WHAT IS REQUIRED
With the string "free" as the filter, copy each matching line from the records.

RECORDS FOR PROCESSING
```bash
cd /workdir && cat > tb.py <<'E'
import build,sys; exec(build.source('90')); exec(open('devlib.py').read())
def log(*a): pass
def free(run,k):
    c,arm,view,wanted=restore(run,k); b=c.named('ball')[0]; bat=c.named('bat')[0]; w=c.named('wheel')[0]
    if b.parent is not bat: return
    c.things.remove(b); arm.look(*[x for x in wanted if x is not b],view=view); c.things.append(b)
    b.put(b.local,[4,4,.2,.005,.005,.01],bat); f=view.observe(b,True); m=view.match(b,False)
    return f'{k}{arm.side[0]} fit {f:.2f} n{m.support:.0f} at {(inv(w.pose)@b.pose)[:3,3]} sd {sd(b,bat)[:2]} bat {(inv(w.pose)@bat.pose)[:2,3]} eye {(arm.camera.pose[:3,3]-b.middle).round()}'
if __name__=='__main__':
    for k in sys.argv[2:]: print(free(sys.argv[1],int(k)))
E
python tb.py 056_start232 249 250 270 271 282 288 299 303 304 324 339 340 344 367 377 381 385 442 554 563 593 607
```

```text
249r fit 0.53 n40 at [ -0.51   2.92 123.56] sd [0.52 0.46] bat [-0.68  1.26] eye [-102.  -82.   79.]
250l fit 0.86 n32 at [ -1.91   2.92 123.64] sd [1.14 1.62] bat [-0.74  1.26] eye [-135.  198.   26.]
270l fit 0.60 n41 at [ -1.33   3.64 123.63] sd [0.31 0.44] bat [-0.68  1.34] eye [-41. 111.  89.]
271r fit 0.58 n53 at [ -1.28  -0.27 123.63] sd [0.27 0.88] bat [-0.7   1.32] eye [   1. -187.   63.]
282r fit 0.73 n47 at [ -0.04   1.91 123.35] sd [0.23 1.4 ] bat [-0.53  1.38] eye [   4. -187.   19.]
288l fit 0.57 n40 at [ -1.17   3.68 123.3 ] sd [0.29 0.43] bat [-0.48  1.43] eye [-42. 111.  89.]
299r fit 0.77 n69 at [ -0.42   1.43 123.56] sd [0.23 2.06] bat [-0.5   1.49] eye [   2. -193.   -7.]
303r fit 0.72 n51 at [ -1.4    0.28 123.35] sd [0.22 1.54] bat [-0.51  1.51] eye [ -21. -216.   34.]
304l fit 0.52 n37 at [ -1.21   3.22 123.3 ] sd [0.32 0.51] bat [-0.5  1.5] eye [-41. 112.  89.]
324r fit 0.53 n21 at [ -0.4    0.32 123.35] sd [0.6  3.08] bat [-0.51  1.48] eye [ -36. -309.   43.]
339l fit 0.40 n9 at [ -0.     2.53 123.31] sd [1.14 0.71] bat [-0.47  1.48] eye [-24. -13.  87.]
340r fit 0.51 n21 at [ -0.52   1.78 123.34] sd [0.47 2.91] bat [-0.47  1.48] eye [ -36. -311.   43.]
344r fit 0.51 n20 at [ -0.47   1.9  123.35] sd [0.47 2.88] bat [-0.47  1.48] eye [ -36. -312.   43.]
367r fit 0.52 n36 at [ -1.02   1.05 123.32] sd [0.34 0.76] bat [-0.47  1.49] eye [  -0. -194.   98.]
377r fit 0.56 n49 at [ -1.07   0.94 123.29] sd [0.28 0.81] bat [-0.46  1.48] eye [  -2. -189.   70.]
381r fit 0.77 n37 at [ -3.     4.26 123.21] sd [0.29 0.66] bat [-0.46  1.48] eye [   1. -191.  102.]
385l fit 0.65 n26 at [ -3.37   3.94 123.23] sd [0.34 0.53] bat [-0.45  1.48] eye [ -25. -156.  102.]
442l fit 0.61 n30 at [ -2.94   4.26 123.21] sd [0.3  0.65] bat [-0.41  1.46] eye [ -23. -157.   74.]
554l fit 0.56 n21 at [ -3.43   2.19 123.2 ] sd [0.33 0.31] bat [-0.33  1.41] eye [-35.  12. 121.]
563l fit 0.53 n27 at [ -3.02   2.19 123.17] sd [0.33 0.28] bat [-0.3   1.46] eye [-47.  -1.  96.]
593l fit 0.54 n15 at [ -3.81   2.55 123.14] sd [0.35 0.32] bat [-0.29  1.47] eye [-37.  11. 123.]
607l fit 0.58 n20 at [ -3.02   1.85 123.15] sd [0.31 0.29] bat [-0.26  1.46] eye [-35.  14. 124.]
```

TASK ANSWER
def free(run,k):
    for k in sys.argv[2:]: print(free(sys.argv[1],int(k)))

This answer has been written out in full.